We have to feel some disappointment, on the other hand, at the lack of a ready common political will and unified strategy among the EU member states. Everything continues to be complicated and slow, frustrated by protracted negotiations conditioned by divergent national interests.
To make this point, there is no need to list single circumstances and facts; one need only consider the frustration of Mario Draghi’s, who apparently claimed that: “We have been discussing gas for seven months. We have spent tens of billions of European taxpayers’ money, used to finance Russia’s war, and we have not solved anything yet. If we hadn’t wasted so much time, we wouldn’t now be on the brink of a recession.”[10]
Given the common reaction of the European countries in the face of the pandemic, and then the solidarity concretely manifested between them, not to mention the proactive role played by the ECB and the European Commission in that “annus horribilis”, we might have been forgiven for believing that the “lesson” had finally been learned, and assimilated as a common value. Unfortunately, this is not the case.
With difficulty and some effort, the Italian premier Draghi, thanks to his authoritativeness, managed to get some European countries, including France, Spain and Poland, to converge on the need to adopt a “package” of measures, and above all introduce a (lower) maximum gas price as a means of supporting businesses and the economy.
In the same vein, Confindustria and Medef recently issued a joint appeal to the European Council, saying that Italian and French companies wished to raise the alarm about the escalation of the energy crisis and underline the urgency of intervening at European level, with immediate effect, to curb prices and avoid further damage to the economy. In their view, urgent European intervention should take the form of temporary measures setting a cap on the price of gas. The appeal ends by warning that there is no time to lose, the survival of European industry is at stake.[11]
Meanwhile, in a press release, the European business confederation BusinessEurope said that “all-sized companies across the continent have already reduced their output or even shut down their production completely. There is a real danger that energy-intensive businesses [will] relocate outside of Europe where energy prices are much lower, which would have dramatic consequences on our competitiveness and jobs”.[12]
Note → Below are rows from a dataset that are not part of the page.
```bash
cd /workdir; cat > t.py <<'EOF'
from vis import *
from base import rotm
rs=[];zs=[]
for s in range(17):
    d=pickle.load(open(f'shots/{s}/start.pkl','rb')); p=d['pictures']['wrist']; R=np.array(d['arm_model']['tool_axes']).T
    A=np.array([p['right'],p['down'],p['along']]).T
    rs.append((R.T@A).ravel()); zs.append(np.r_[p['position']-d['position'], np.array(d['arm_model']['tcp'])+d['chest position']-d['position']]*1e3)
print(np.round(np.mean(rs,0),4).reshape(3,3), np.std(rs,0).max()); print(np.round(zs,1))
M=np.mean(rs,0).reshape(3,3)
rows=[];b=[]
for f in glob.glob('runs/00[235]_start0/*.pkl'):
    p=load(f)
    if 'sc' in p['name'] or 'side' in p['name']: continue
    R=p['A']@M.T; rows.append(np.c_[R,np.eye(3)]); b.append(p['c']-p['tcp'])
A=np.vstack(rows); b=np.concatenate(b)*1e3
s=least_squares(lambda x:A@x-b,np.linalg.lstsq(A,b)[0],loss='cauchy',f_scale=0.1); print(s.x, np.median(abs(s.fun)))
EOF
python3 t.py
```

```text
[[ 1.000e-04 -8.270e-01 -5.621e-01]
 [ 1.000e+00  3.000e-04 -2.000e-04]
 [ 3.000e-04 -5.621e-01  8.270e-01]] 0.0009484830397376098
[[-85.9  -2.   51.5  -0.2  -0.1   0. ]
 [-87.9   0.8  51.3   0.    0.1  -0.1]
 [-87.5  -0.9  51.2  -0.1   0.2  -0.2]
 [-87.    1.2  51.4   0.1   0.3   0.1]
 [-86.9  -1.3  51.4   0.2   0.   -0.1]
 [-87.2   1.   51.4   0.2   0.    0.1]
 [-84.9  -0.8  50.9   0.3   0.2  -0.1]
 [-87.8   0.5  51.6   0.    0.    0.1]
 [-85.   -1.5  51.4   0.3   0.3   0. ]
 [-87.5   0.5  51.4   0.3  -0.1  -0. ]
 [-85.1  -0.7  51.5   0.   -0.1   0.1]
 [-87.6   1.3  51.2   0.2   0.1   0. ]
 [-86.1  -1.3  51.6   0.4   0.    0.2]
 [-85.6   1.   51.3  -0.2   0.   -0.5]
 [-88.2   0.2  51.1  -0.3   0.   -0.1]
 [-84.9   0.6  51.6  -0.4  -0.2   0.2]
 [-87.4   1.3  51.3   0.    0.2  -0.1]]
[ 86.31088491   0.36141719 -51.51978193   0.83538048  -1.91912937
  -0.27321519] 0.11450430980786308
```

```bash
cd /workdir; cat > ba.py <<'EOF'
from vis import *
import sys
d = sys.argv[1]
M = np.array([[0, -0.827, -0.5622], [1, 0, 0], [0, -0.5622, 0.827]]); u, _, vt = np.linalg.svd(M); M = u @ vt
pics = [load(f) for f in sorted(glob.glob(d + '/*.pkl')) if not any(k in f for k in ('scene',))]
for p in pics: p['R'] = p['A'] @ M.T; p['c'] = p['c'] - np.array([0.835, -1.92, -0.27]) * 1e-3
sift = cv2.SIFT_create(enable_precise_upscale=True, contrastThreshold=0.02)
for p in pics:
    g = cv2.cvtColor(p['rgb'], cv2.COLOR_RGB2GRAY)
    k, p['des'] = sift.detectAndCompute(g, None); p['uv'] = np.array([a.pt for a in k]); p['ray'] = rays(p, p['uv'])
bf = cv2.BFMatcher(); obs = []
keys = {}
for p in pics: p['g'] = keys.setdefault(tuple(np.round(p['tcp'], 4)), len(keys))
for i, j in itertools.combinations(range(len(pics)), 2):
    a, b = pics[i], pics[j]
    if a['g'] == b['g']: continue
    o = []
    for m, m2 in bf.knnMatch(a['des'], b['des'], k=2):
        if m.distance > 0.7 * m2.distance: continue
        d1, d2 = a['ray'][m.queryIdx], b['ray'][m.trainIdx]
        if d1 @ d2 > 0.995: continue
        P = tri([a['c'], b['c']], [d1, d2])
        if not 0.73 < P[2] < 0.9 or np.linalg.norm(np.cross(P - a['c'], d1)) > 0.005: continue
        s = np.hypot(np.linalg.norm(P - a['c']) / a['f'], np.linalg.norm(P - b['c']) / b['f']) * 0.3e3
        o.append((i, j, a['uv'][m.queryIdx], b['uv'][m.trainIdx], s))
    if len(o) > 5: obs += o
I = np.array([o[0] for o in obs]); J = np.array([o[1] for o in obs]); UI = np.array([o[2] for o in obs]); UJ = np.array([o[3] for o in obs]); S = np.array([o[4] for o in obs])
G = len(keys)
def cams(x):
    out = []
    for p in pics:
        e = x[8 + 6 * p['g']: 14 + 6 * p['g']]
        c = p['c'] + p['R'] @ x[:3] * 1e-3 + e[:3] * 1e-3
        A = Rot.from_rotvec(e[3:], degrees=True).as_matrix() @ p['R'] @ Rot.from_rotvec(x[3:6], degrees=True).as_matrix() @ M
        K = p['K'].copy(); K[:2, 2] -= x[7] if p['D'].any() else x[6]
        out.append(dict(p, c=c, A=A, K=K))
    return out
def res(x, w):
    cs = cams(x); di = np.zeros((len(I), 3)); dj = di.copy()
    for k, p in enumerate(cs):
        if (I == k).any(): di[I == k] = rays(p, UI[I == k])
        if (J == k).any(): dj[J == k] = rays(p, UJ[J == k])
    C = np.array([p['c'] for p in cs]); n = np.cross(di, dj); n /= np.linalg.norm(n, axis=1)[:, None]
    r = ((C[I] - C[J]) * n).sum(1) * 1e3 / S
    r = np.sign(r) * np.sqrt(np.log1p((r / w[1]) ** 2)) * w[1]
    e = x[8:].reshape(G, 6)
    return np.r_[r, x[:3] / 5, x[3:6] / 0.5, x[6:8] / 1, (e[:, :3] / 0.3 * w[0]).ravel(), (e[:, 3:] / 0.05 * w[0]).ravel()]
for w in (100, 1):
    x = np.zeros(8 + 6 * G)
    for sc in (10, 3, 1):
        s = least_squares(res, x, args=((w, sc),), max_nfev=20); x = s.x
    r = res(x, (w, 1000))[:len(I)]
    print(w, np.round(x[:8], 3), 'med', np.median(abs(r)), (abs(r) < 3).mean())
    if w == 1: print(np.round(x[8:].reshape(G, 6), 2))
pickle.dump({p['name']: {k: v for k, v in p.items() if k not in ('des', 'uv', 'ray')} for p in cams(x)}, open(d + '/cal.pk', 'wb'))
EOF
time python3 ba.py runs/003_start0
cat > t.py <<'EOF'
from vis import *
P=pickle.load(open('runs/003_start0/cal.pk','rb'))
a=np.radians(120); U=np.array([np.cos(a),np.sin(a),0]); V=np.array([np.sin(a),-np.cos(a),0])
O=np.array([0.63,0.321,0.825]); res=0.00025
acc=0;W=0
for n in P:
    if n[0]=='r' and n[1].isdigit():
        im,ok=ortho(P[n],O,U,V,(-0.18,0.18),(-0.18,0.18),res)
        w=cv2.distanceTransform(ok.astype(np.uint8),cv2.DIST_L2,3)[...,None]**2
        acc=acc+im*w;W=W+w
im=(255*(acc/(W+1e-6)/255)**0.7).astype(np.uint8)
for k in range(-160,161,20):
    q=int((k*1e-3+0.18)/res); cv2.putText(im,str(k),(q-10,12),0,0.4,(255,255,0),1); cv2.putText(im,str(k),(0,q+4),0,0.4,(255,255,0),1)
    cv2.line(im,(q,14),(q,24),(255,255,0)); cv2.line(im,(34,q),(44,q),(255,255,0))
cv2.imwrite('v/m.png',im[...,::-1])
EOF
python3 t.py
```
These concerns are shared by the President of the European Commission, Ursula von der Leyen, as shown by her words at the European Parliament Plenary in Strasbourg: “High gas prices are driving electricity prices. We have to limit this inflationary impact of gas on electricity — everywhere in Europe. This is why we are ready to discuss a cap on the price of gas that is used to generate electricity (…) Such a cap on gas prices must be designed properly (…) And it is a temporary solution”.[13] On the same occasion, von der Leyen explained that the Commission was also working to obtain the go-ahead to define a process that could be used, in emergency situations, to establish, using a precise criterion, the shares of available gas that the single member states would be entitled to purchase, at a controlled price to avoid bidding between EU countries — an instrument similar to the one used for the distribution of vaccines.
On the eve of the October European Council, the Commission finalised a package of measures to tackle the energy crisis. First of all, the obligation to meet at least 15 per cent of storage-filling requirements through joint gas purchases and higher thresholds for state aid. Second, the possibility of using up to 10 per cent of the cohesion funds in the EU budget for the energy emergency. And finally, a new LNG pricing benchmark. However, since this will not be ready until early 2023, it was proposed to use, in the short term, a price correction mechanism to limit prices on the TTF gas exchange, to be activated as needed.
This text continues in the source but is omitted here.